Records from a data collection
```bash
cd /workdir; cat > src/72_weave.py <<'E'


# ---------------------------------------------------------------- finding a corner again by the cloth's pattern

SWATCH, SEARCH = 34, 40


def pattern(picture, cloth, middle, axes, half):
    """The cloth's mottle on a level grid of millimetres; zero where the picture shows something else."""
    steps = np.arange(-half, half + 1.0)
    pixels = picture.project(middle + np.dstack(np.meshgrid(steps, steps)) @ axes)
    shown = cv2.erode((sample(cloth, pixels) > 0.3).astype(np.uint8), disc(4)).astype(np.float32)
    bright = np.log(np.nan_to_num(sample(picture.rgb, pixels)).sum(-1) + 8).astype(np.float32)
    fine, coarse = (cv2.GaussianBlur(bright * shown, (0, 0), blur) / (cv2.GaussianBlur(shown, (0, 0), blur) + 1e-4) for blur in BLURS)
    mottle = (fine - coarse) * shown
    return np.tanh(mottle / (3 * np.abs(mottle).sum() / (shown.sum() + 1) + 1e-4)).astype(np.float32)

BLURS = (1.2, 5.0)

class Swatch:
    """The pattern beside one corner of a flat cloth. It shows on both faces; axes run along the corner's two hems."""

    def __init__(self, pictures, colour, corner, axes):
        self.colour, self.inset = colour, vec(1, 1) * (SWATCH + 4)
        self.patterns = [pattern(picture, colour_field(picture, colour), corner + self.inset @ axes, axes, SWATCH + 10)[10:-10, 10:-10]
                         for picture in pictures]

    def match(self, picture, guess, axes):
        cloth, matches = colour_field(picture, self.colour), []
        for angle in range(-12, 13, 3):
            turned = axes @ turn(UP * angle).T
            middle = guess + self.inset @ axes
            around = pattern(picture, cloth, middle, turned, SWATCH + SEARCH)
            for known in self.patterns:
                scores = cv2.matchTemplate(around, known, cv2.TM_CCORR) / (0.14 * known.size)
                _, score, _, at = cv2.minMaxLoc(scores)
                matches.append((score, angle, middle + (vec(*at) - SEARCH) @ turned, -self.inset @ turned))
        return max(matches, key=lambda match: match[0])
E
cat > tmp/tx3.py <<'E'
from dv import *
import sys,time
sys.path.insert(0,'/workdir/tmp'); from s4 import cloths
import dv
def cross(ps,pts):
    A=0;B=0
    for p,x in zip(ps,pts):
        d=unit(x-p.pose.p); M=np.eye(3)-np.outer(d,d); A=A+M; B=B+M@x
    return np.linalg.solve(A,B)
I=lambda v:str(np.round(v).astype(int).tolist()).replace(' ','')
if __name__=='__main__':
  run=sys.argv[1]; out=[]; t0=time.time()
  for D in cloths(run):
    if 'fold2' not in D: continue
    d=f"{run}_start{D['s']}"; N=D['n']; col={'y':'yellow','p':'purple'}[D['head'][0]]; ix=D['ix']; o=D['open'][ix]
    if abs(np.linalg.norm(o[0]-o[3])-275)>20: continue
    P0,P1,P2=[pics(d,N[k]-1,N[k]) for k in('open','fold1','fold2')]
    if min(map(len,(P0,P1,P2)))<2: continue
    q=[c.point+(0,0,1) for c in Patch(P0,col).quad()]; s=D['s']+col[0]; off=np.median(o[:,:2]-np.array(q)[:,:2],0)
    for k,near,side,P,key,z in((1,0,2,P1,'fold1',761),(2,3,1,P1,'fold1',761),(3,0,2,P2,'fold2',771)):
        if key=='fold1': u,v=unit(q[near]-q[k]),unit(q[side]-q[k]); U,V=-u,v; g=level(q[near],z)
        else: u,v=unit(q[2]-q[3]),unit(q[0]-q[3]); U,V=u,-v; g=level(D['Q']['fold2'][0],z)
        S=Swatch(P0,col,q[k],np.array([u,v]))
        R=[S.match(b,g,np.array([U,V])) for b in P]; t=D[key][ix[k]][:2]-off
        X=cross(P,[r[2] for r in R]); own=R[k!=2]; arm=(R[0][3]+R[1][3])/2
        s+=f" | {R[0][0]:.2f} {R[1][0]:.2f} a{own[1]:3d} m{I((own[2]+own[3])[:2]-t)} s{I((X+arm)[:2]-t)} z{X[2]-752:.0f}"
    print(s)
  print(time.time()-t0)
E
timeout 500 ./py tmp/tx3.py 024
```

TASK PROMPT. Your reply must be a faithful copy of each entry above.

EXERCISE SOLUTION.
```bash
cd /workdir; cat > src/72_weave.py <<'E'


# ---------------------------------------------------------------- finding a corner again by the cloth's pattern

SWATCH, SEARCH = 34, 40


def pattern(picture, cloth, middle, axes, half):
    """The cloth's mottle on a level grid of millimetres; zero where the picture shows something else."""
    steps = np.arange(-half, half + 1.0)
    pixels = picture.project(middle + np.dstack(np.meshgrid(steps, steps)) @ axes)
    shown = cv2.erode((sample(cloth, pixels) > 0.3).astype(np.uint8), disc(4)).astype(np.float32)
    bright = np.log(np.nan_to_num(sample(picture.rgb, pixels)).sum(-1) + 8).astype(np.float32)
    fine, coarse = (cv2.GaussianBlur(bright * shown, (0, 0), blur) / (cv2.GaussianBlur(shown, (0, 0), blur) + 1e-4) for blur in BLURS)
    mottle = (fine - coarse) * shown
    return np.tanh(mottle / (3 * np.abs(mottle).sum() / (shown.sum() + 1) + 1e-4)).astype(np.float32)

BLURS = (1.2, 5.0)

class Swatch:
    """The pattern beside one corner of a flat cloth. It shows on both faces; axes run along the corner's two hems."""

    def __init__(self, pictures, colour, corner, axes):
        self.colour, self.inset = colour, vec(1, 1) * (SWATCH + 4)
        self.patterns = [pattern(picture, colour_field(picture, colour), corner + self.inset @ axes, axes, SWATCH + 10)[10:-10, 10:-10]
                         for picture in pictures]

    def match(self, picture, guess, axes):
        cloth, matches = colour_field(picture, self.colour), []
        for angle in range(-12, 13, 3):
            turned = axes @ turn(UP * angle).T
            middle = guess + self.inset @ axes
            around = pattern(picture, cloth, middle, turned, SWATCH + SEARCH)
            for known in self.patterns:
                scores = cv2.matchTemplate(around, known, cv2.TM_CCORR) / (0.14 * known.size)
                _, score, _, at = cv2.minMaxLoc(scores)
                matches.append((score, angle, middle + (vec(*at) - SEARCH) @ turned, -self.inset @ turned))
        return max(matches, key=lambda match: match[0])
E
cat > tmp/tx3.py <<'E'
from dv import *
import sys,time
sys.path.insert(0,'/workdir/tmp'); from s4 import cloths
import dv
def cross(ps,pts):
    A=0;B=0
    for p,x in zip(ps,pts):
        d=unit(x-p.pose.p); M=np.eye(3)-np.outer(d,d); A=A+M; B=B+M@x
    return np.linalg.solve(A,B)
I=lambda v:str(np.round(v).astype(int).tolist()).replace(' ','')
if __name__=='__main__':
  run=sys.argv[1]; out=[]; t0=time.time()
  for D in cloths(run):
    if 'fold2' not in D: continue
    d=f"{run}_start{D['s']}"; N=D['n']; col={'y':'yellow','p':'purple'}[D['head'][0]]; ix=D['ix']; o=D['open'][ix]
    if abs(np.linalg.norm(o[0]-o[3])-275)>20: continue
    P0,P1,P2=[pics(d,N[k]-1,N[k]) for k in('open','fold1','fold2')]
    if min(map(len,(P0,P1,P2)))<2: continue
    q=[c.point+(0,0,1) for c in Patch(P0,col).quad()]; s=D['s']+col[0]; off=np.median(o[:,:2]-np.array(q)[:,:2],0)
    for k,near,side,P,key,z in((1,0,2,P1,'fold1',761),(2,3,1,P1,'fold1',761),(3,0,2,P2,'fold2',771)):
        if key=='fold1': u,v=unit(q[near]-q[k]),unit(q[side]-q[k]); U,V=-u,v; g=level(q[near],z)
        else: u,v=unit(q[2]-q[3]),unit(q[0]-q[3]); U,V=u,-v; g=level(D['Q']['fold2'][0],z)
        S=Swatch(P0,col,q[k],np.array([u,v]))
        R=[S.match(b,g,np.array([U,V])) for b in P]; t=D[key][ix[k]][:2]-off
        X=cross(P,[r[2] for r in R]); own=R[k!=2]; arm=(R[0][3]+R[1][3])/2
        s+=f" | {R[0][0]:.2f} {R[1][0]:.2f} a{own[1]:3d} m{I((own[2]+own[3])[:2]-t)} s{I((X+arm)[:2]-t)} z{X[2]-752:.0f}"
    print(s)
  print(time.time()-t0)
E
timeout 500 ./py tmp/tx3.py 024
```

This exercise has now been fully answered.